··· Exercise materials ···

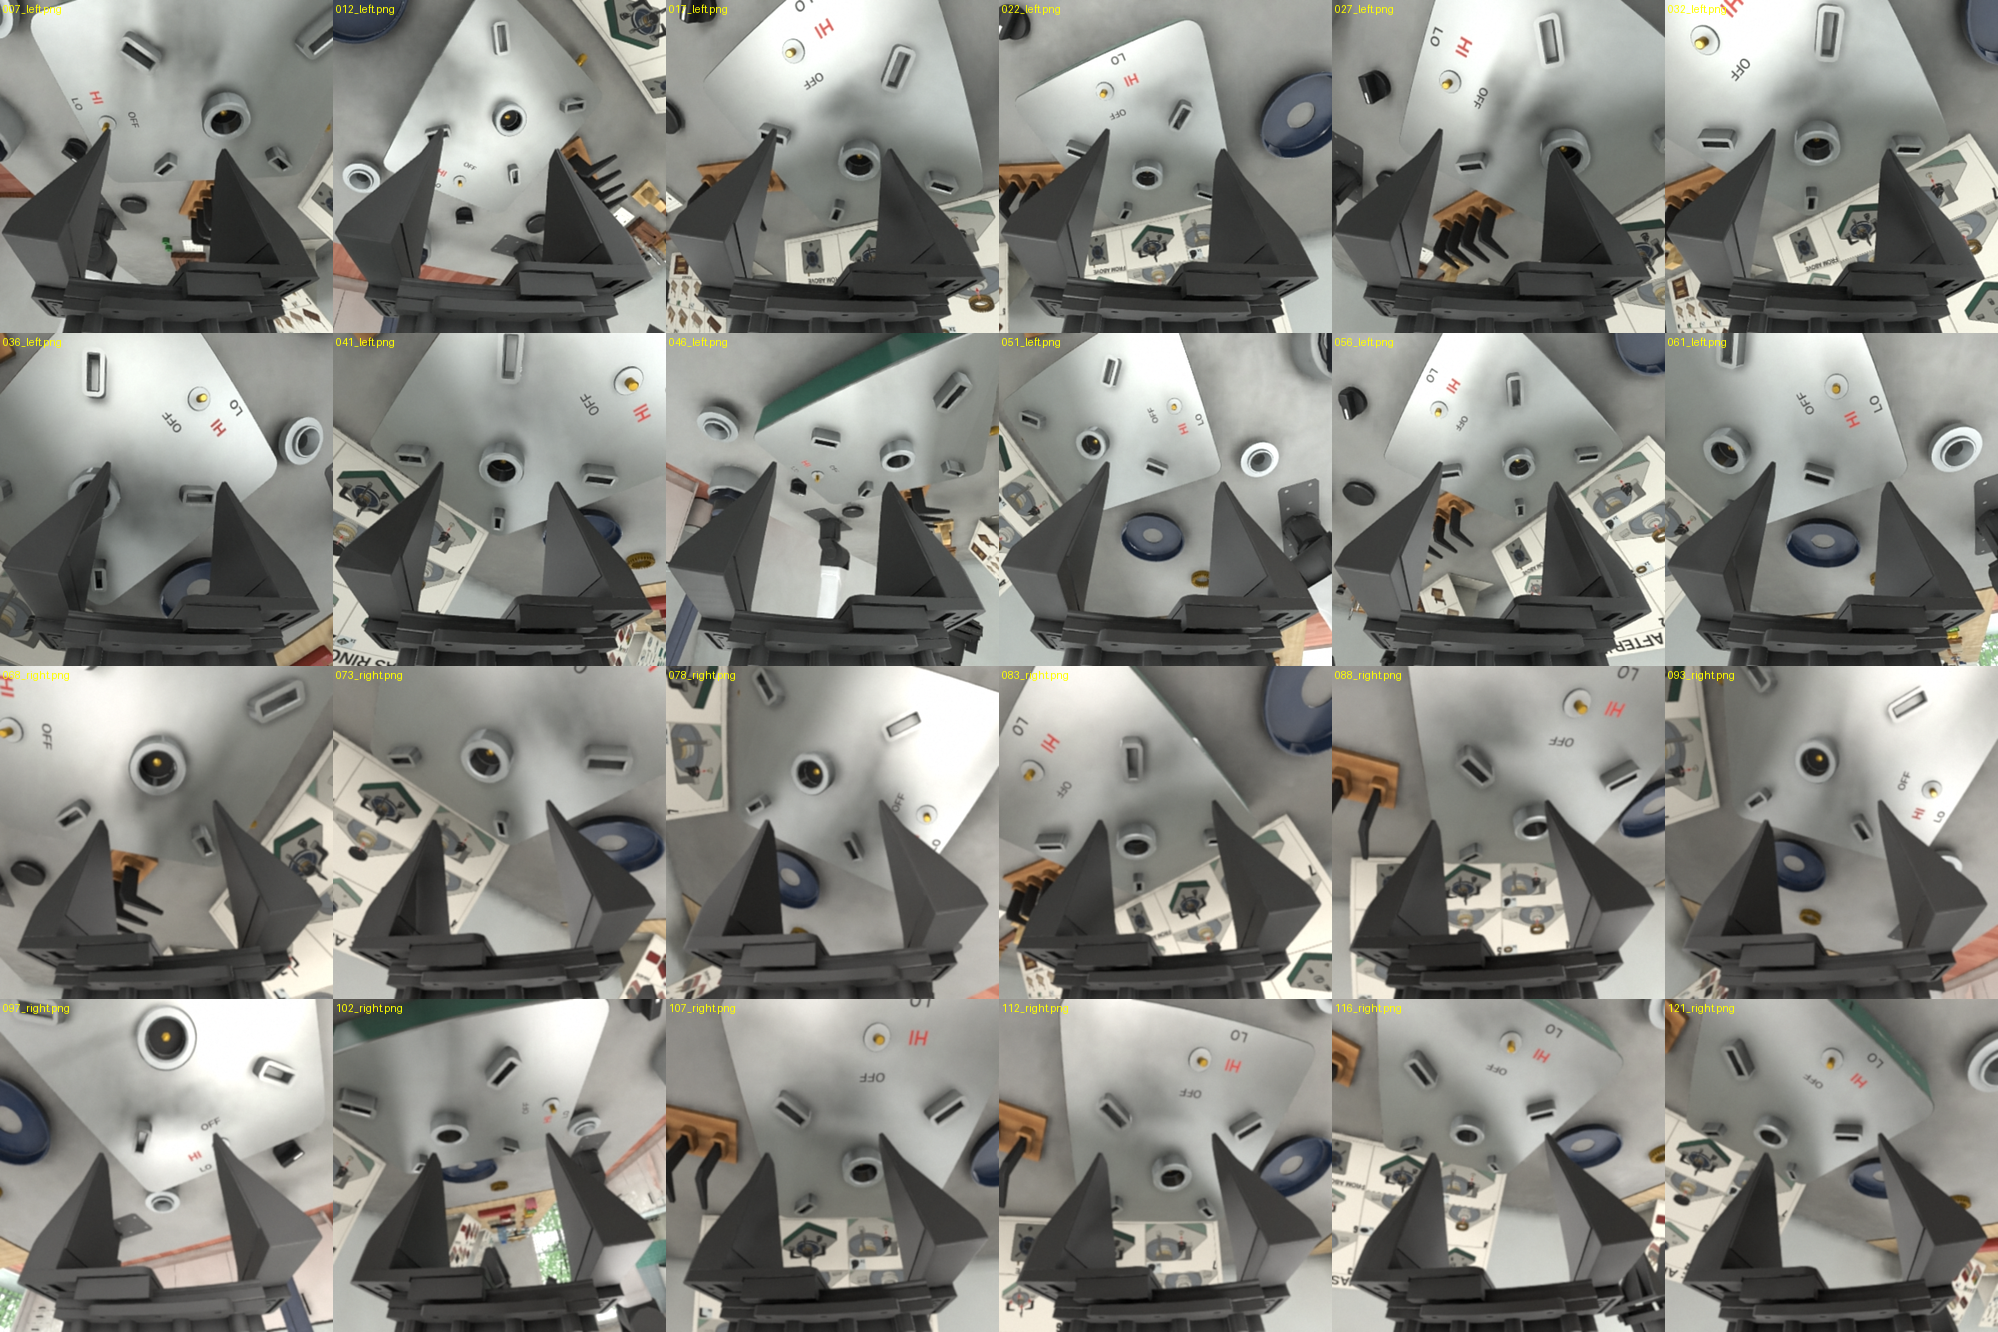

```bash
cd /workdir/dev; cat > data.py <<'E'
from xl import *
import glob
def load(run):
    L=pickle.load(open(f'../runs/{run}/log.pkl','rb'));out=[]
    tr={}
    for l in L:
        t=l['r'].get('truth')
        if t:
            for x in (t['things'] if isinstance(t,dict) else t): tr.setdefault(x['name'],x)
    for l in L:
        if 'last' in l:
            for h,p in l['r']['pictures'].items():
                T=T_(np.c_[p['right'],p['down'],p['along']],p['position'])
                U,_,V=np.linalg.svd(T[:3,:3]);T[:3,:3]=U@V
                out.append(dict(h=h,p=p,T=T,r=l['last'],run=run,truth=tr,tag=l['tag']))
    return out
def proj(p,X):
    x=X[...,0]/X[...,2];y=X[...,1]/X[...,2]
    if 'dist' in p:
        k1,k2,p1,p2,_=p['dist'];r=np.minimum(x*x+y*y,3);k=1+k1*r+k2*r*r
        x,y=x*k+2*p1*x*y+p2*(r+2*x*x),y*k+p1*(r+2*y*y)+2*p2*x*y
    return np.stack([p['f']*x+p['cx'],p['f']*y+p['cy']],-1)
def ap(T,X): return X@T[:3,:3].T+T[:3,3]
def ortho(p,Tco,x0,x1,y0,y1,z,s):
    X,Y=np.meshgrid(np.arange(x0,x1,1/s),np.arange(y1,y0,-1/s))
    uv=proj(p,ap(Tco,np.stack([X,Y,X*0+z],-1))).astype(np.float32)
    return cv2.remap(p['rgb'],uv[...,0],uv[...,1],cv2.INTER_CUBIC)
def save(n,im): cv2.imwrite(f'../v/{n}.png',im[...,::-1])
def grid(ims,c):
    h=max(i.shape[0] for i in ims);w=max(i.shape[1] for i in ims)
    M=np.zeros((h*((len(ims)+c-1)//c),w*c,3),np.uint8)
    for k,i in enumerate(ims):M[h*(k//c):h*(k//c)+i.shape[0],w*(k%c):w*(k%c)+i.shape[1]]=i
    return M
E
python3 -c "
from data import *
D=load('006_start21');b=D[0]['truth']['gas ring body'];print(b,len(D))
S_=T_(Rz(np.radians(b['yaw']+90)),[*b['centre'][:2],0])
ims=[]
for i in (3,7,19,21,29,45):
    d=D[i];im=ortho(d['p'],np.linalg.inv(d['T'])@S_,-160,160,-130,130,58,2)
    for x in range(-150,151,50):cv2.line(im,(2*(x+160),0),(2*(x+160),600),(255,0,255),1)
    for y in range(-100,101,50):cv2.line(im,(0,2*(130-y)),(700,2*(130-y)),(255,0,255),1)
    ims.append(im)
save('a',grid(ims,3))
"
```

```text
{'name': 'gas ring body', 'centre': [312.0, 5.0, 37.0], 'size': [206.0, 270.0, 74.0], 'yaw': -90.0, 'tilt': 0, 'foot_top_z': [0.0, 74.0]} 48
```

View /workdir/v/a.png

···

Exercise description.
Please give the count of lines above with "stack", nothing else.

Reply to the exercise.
2